WASHINGTON — New figures show nearly 2,000 Kentuckians died from a drug overdose last year, a decline of nearly 10% from the year before. 


What You Need To Know

  • Overdose deaths in Kentucky declined by 10% in 2023

  • Gov. Andy Beshear, D-Ky., said he’s encouraged by the decrease but concerned about a 5% increase in deaths among Black Kentuckians

  • The Kentucky Harm Reduction Coalition has partnered with Omni Resource Services to hire more than a dozen Black residents to hand out naloxone and fentanyl test strips

  • The goal is to empower others to step in and save someone else

Gov. Andy Beshear, D-Ky., said he’s encouraged by the decrease but concerned by a contrasting trend. That's a 5% increase in deaths among Black Kentuckians.

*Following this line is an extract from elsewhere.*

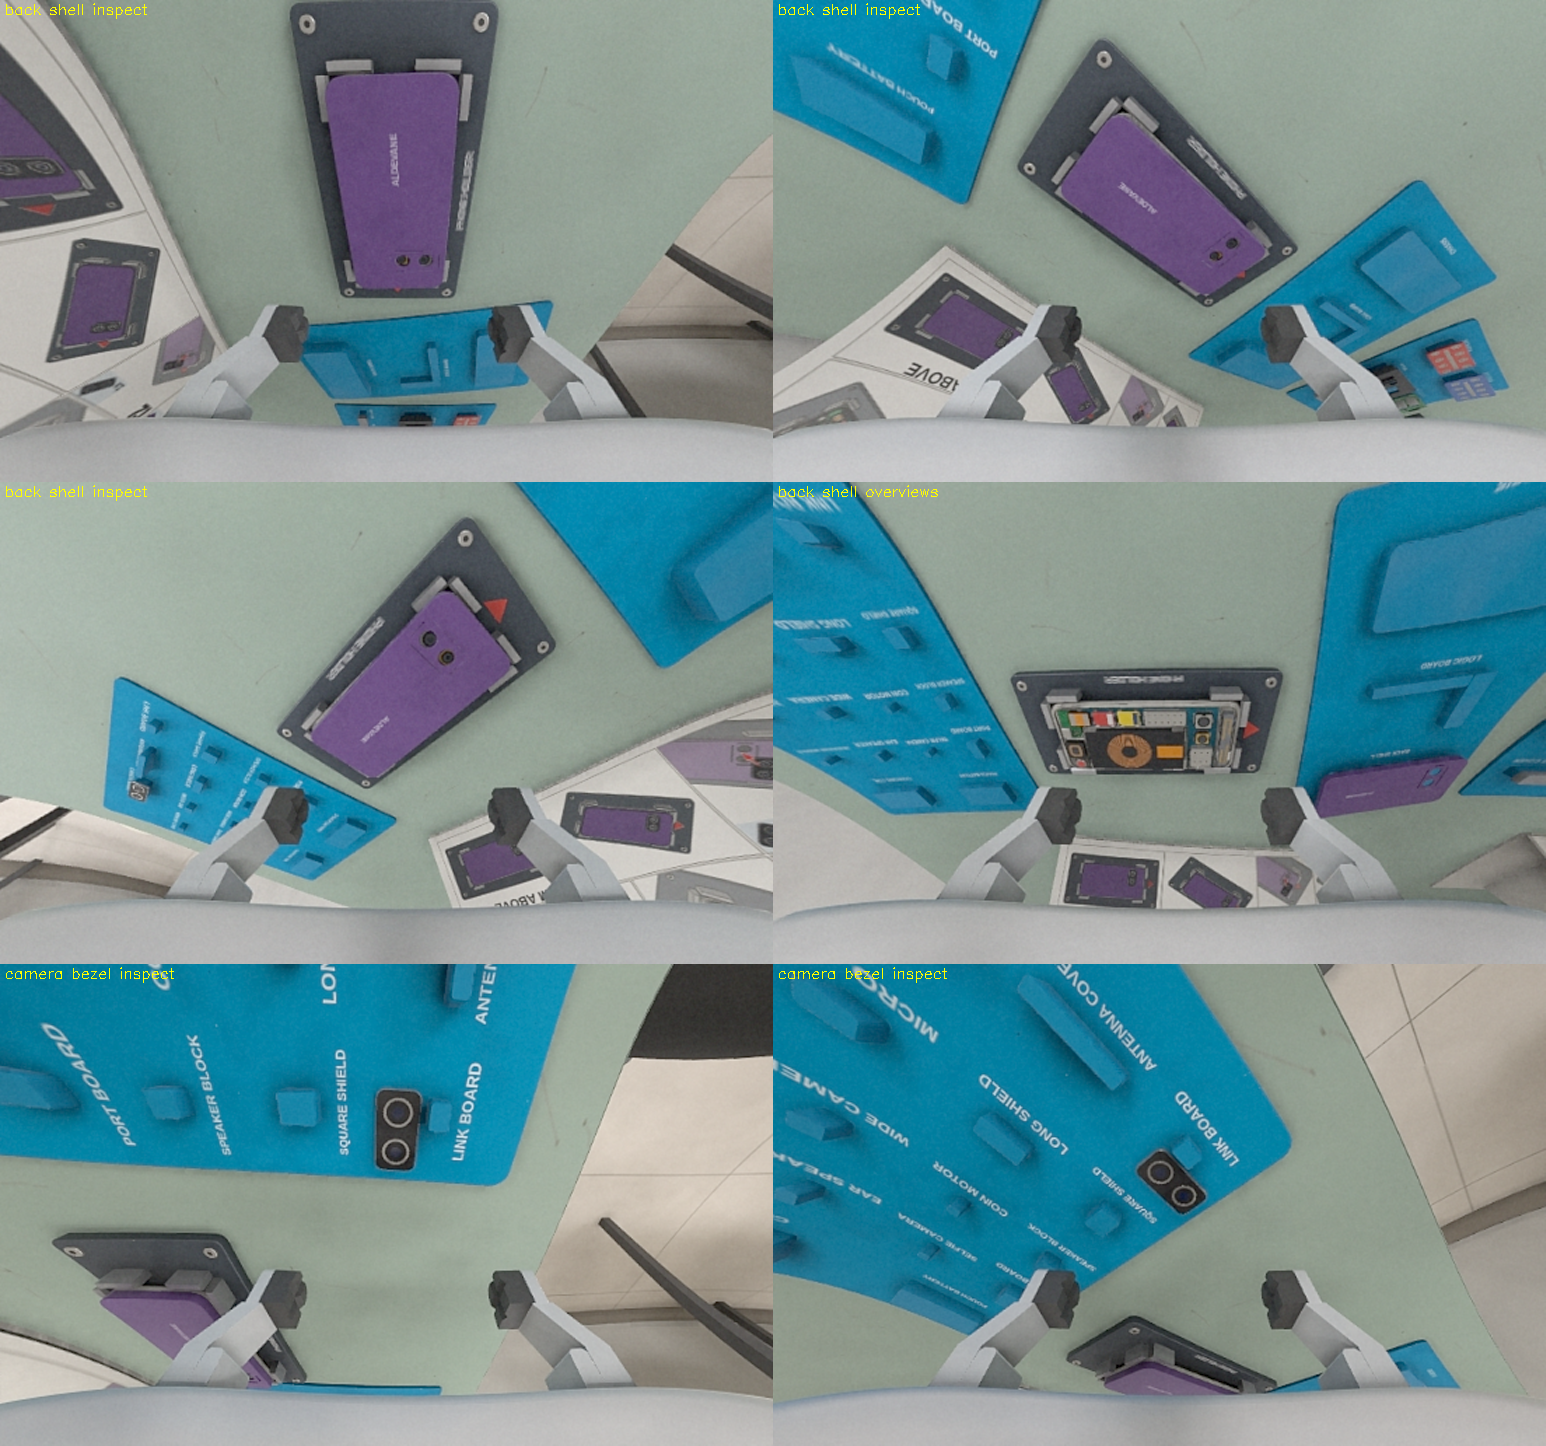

“That was down from a 22% jump in 2022, meaning that the increase is lessening and lessening, significantly,” Beshear said last month. “But it does say that we have to continue to act intentionally, that we have to refuse to say any increase is OK and instead ensure that every demographic, every single one of any kind in Kentucky, sees the type of success that we’re talking about in our overall numbers.”

Shreeta Waldon, Kentucky Harm Reduction Coalition executive director, said she was speaking at an event in Louisville last week when she saw a Black man in the audience who appeared to need help.

She administered the overdose-reversing drug naloxone, available in her organization’s free, public vending machine.

“It was such a gratitude and humbling moment, seeing a person who looked like me, a person that's only maybe a few years older or younger than me, who doesn't fit the bill of what we have seen come to our syringe service programs all the time actually get help and be able to turn around and say, ‘Thank you all for saving my life,’” Waldon said.

It was a moment that underscored the importance of their work and the challenges laid out in the state report.

She said the Kentucky Harm Reduction Coalition partnered with Omni Resource Services over the weekend to hire more than a dozen Black residents to hand out naloxone and fentanyl test strips.

“We are really targeting some of our communities where a lot more of our Black and Indigenous and communities of color live, so we're talking about the West End of Louisville,” Waldon said. “We're talking about Russell. We're talking about Chickasaw, California neighborhood, Shively.”

The goal is to empower others to step in and save someone else.

“Not another life,” Waldon said. “One life is too many. Not another life.”

According to the Kentucky Drug Overdose Fatality Report, fentanyl accounted for nearly 80% of overdose deaths in 2023 and those between 35 and 44 years old had the highest number of deaths.